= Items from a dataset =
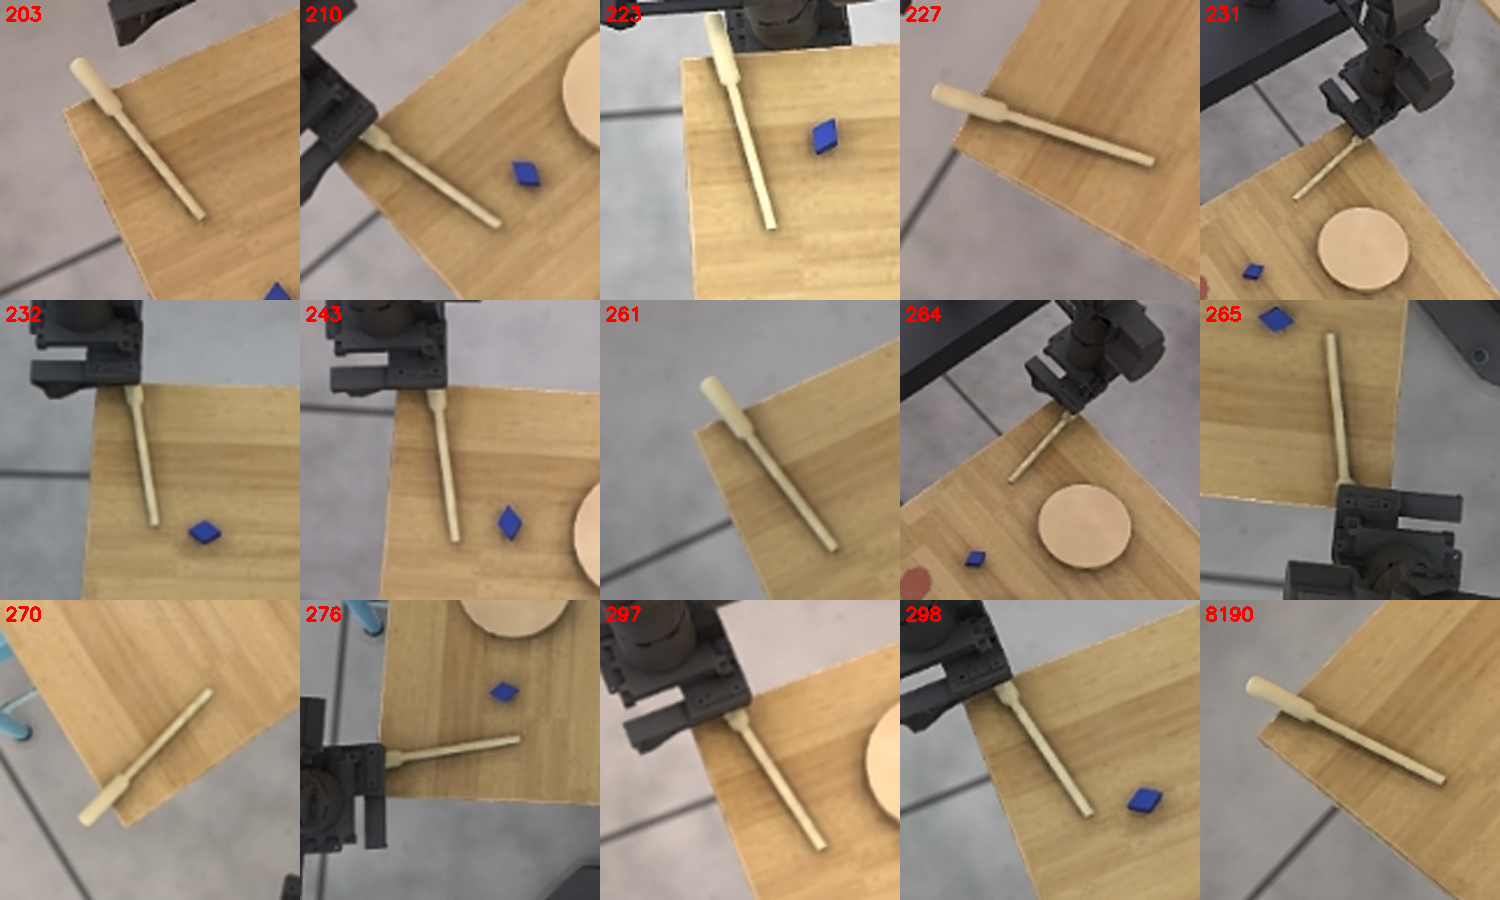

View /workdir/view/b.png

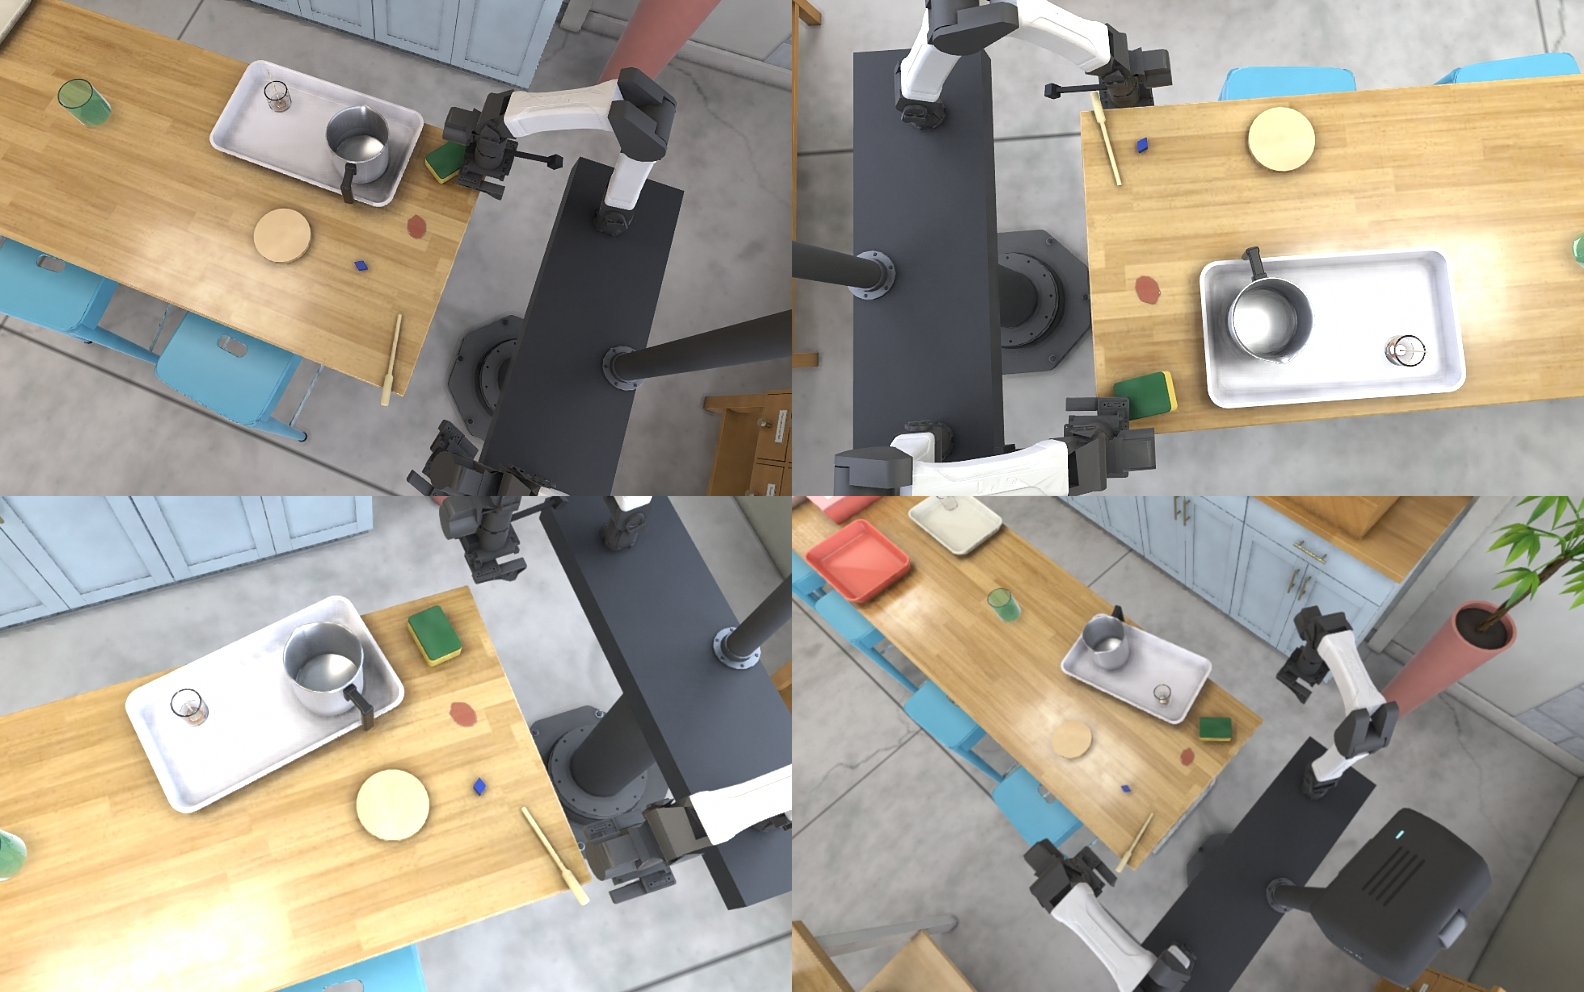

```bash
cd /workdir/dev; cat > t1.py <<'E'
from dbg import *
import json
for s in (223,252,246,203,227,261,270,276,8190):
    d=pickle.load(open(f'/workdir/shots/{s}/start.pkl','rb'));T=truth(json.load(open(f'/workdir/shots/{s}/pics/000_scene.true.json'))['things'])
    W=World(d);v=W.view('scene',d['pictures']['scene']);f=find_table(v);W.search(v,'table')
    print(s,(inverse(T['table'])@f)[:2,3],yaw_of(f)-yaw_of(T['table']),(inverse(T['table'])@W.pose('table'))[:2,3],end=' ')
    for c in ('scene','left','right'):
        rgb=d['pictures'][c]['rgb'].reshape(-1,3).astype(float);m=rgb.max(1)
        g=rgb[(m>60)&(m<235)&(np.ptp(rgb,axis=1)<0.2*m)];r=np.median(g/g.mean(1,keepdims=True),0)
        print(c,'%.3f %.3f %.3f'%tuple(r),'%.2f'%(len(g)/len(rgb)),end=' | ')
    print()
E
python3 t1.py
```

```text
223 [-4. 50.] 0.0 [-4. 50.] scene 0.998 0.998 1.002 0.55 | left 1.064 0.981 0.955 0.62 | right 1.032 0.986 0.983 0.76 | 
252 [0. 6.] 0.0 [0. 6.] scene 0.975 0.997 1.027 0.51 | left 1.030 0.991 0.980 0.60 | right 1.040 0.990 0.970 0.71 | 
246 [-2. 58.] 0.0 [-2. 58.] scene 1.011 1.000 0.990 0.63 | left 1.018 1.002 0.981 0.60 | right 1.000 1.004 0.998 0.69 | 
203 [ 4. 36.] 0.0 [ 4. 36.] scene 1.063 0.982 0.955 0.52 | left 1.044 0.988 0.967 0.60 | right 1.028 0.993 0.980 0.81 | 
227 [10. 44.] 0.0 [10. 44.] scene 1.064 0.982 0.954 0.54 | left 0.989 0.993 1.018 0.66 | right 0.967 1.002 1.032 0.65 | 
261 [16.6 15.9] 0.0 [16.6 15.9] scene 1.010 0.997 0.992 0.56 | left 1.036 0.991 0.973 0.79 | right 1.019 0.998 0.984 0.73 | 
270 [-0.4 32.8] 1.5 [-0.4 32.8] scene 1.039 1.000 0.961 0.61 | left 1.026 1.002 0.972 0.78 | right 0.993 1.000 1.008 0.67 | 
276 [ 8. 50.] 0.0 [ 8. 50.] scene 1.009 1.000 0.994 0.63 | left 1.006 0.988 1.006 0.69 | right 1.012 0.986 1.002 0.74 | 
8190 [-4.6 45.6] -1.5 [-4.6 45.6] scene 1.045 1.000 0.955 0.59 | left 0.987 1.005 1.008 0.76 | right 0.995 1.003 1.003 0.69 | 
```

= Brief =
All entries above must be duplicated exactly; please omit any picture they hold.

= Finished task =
View /workdir/view/b.png


```bash
cd /workdir/dev; cat > t1.py <<'E'
from dbg import *
import json
for s in (223,252,246,203,227,261,270,276,8190):
    d=pickle.load(open(f'/workdir/shots/{s}/start.pkl','rb'));T=truth(json.load(open(f'/workdir/shots/{s}/pics/000_scene.true.json'))['things'])
    W=World(d);v=W.view('scene',d['pictures']['scene']);f=find_table(v);W.search(v,'table')
    print(s,(inverse(T['table'])@f)[:2,3],yaw_of(f)-yaw_of(T['table']),(inverse(T['table'])@W.pose('table'))[:2,3],end=' ')
    for c in ('scene','left','right'):
        rgb=d['pictures'][c]['rgb'].reshape(-1,3).astype(float);m=rgb.max(1)
        g=rgb[(m>60)&(m<235)&(np.ptp(rgb,axis=1)<0.2*m)];r=np.median(g/g.mean(1,keepdims=True),0)
        print(c,'%.3f %.3f %.3f'%tuple(r),'%.2f'%(len(g)/len(rgb)),end=' | ')
    print()
E
python3 t1.py
```

```text
223 [-4. 50.] 0.0 [-4. 50.] scene 0.998 0.998 1.002 0.55 | left 1.064 0.981 0.955 0.62 | right 1.032 0.986 0.983 0.76 | 
252 [0. 6.] 0.0 [0. 6.] scene 0.975 0.997 1.027 0.51 | left 1.030 0.991 0.980 0.60 | right 1.040 0.990 0.970 0.71 | 
246 [-2. 58.] 0.0 [-2. 58.] scene 1.011 1.000 0.990 0.63 | left 1.018 1.002 0.981 0.60 | right 1.000 1.004 0.998 0.69 | 
203 [ 4. 36.] 0.0 [ 4. 36.] scene 1.063 0.982 0.955 0.52 | left 1.044 0.988 0.967 0.60 | right 1.028 0.993 0.980 0.81 | 
227 [10. 44.] 0.0 [10. 44.] scene 1.064 0.982 0.954 0.54 | left 0.989 0.993 1.018 0.66 | right 0.967 1.002 1.032 0.65 | 
261 [16.6 15.9] 0.0 [16.6 15.9] scene 1.010 0.997 0.992 0.56 | left 1.036 0.991 0.973 0.79 | right 1.019 0.998 0.984 0.73 | 
270 [-0.4 32.8] 1.5 [-0.4 32.8] scene 1.039 1.000 0.961 0.61 | left 1.026 1.002 0.972 0.78 | right 0.993 1.000 1.008 0.67 | 
276 [ 8. 50.] 0.0 [ 8. 50.] scene 1.009 1.000 0.994 0.63 | left 1.006 0.988 1.006 0.69 | right 1.012 0.986 1.002 0.74 | 
8190 [-4.6 45.6] -1.5 [-4.6 45.6] scene 1.045 1.000 0.955 0.59 | left 0.987 1.005 1.008 0.76 | right 0.995 1.003 1.003 0.69 | 
```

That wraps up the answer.